Uniform and well-dispersed BaMoO4 hierarchical microspheres and microflowers have been synthesized via a simple surfactant-assistant hydrothermal route. The as-synthesized BaMoO4:Ln3+ (Ln=Eu, Tb, Dy, and Sm) phosphors show intense characteristic emissions under ultraviolet light excitation. [Display omitted] •Uniform BaMoO4 microspheres and microflowers have been synthesized via a hydrothermal route.•The reaction conditions have great effect on the size and morphology of the products.•The BaMoO4:Ln3+ (Ln=Eu, Tb, Dy, and Sm) samples show characteristic emissions under UV excitation.
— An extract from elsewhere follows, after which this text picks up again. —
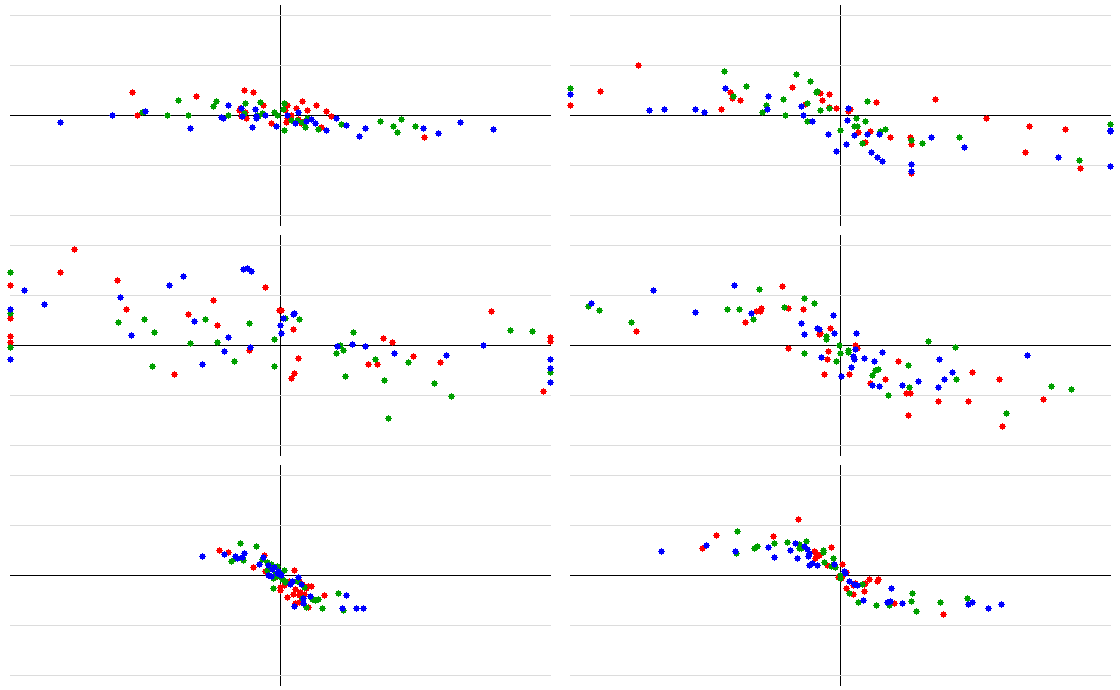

Uniform and well-dispersed barium molybdate (BaMoO4) hierarchical microspheres and microflowers have been successfully synthesized via a hydrothermal route by using sodium dodecyl benzenesulfonate (SDBS) as surfactant. The reaction conditions, including SDBS additive, pH value of the initial solution, as well as reaction temperature, have great effect on the size and morphology of the BaMoO4 products. The possible formation process of the BaMoO4 microspheres has been investigated by time-dependent experiments. The as-synthesized BaMoO4:Ln3+ (Ln=Eu, Tb, Dy, and Sm) phosphors show intense characteristic red, green, green–yellow, and orange–red emissions under ultraviolet light excitation, which might find potential applications in the fields of light emitting phosphors, advanced flat panel displays, and light-emitting diodes (LEDs).